The Players
"Bad behavior has never looked this polished."

Imagine winning the Academy Award for Best Actor, becoming the first Frenchman to ever do so, and having the entire world expect you to become the next suave Hollywood leading man. Most people would have chased a franchise or a prestige drama. Jean Dujardin, fresh off his The Artist (2011) sweep, decided to go home and make a movie about men being absolute, unmitigated trash.
The Players (originally Les Infidèles) is a fascinating relic of that 2012 cultural moment. It’s a sketch-comedy anthology that feels like a middle finger to the "clean" image Dujardin cultivated during his Oscar campaign. Along with his real-life best friend Gilles Lellouche, he co-wrote, co-produced, and co-directed this series of vignettes centered on one singular, messy topic: male infidelity. I watched this on a Tuesday night while wearing a pair of socks with a hole in the big toe, which felt oddly appropriate for a movie about people trying to hide their glaring flaws.
The Art of Being Awful
The film operates as a series of short stories, each helmed by a different director—including Michel Hazanavicius, who directed Dujardin to his Oscar glory. This gives the movie a jagged, uneven energy that I actually find quite charming. One minute you’re watching a broad, slapstick sequence about two guys trying to sneak out of a hotel, and the next you’re dropped into a claustrophobic, dialogue-heavy drama about a marriage dissolving in real-time.

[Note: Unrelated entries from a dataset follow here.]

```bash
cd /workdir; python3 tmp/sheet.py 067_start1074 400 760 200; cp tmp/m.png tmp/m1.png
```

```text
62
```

Jean Dujardin and Gilles Lellouche play multiple characters throughout, essentially treating the film like an expensive playground for their own chemistry. They are clearly having the time of their lives, and that enthusiasm is infectious, even when the characters they’re playing are loathsome. In the "prologue," they play Fred and Greg, two high-rolling philanderers who treat cheating like a professional sport. Their rapport is so natural that it feels like watching two toddlers discover fire and immediately trying to use it to light a cigarette.
A Mixed Bag of Betrayal
As with any anthology, the quality fluctuates wildly. The segment "The Dentist," directed by Hazanavicius, is a highlight—a darkly funny look at the paranoia that sets in when a cheater thinks he’s being cheated on. It’s snappy, visually inventive, and reminds me why that director/actor duo works so well together.
However, the standout for me—and the one that provides the film’s only real soul—is "The Question," directed by Emmanuelle Bercot (Mon Roi). In this segment, Dujardin and his then-wife Alexandra Lamy (who starred with him in the French hit Un gars, une fille) play a couple in a hotel room. She asks if he’s ever been unfaithful, and the resulting twenty-minute psychological war is genuinely uncomfortable to watch. It’s the only part of the film that acknowledges the actual human cost of the "fun" the other segments depict. Seeing a real-life couple navigate that scripted tension adds a layer of meta-commentary that hits like a bucket of ice water to the face.
The film also captures that specific 2010-2012 aesthetic—the transition where iPhones were becoming the ultimate tools for both facilitating and catching an affair. There’s a lot of "hide the phone" comedy that feels very "of its era" but remains relatable because, let’s be honest, the tech changes but the panic stays the same.
The Controversy and the Context
Back in 2012, this movie caused a massive stir in France before it even opened. The promotional posters, which featured Lellouche and Dujardin in suggestive poses with women’s legs, were actually banned from the streets of Paris for being "degrading." It’s a reminder that this film was intentionally pushing buttons, trying to revive the spirit of the 1970s Italian "sex comedies" (like I Mostri) in a modern landscape that was quickly losing its patience for the "lovable rogue" archetype.
Looking back at it now, The Players feels like a last hurrah for a certain type of brazen, masculine French comedy. It’s messy, often sexist, occasionally brilliant, and never boring. It’s the kind of project that only gets made when a star has enough "clout" to do whatever he wants, and Dujardin chose to spend his golden ticket on a movie that is essentially a 109-minute confession of man's worst impulses.
The "hit" ratio of the sketches is probably around 60%, which is better than most anthologies. While the Vegas-set finale feels a bit bloated and unnecessary, the sheer charisma of the two leads carries the thinner material. It’s a movie that doesn't ask for your approval, just your attention—a polarizing, sweaty, and occasionally hilarious exploration of why people who have everything still feel the need to risk it all for a mediocre weekend in a cheap motel.
Trivia You Might Like
The US release was significantly edited; several segments were removed or re-ordered to try and make it more palatable for international audiences. The segment "The Question" was shot in a single hotel room over just a few days, leaning into the theater-like intensity of the script. Despite the star power, the film had a very modest release in the States, mostly finding its audience later on DVD and early streaming platforms as a "hidden gem" for fans of The Artist*.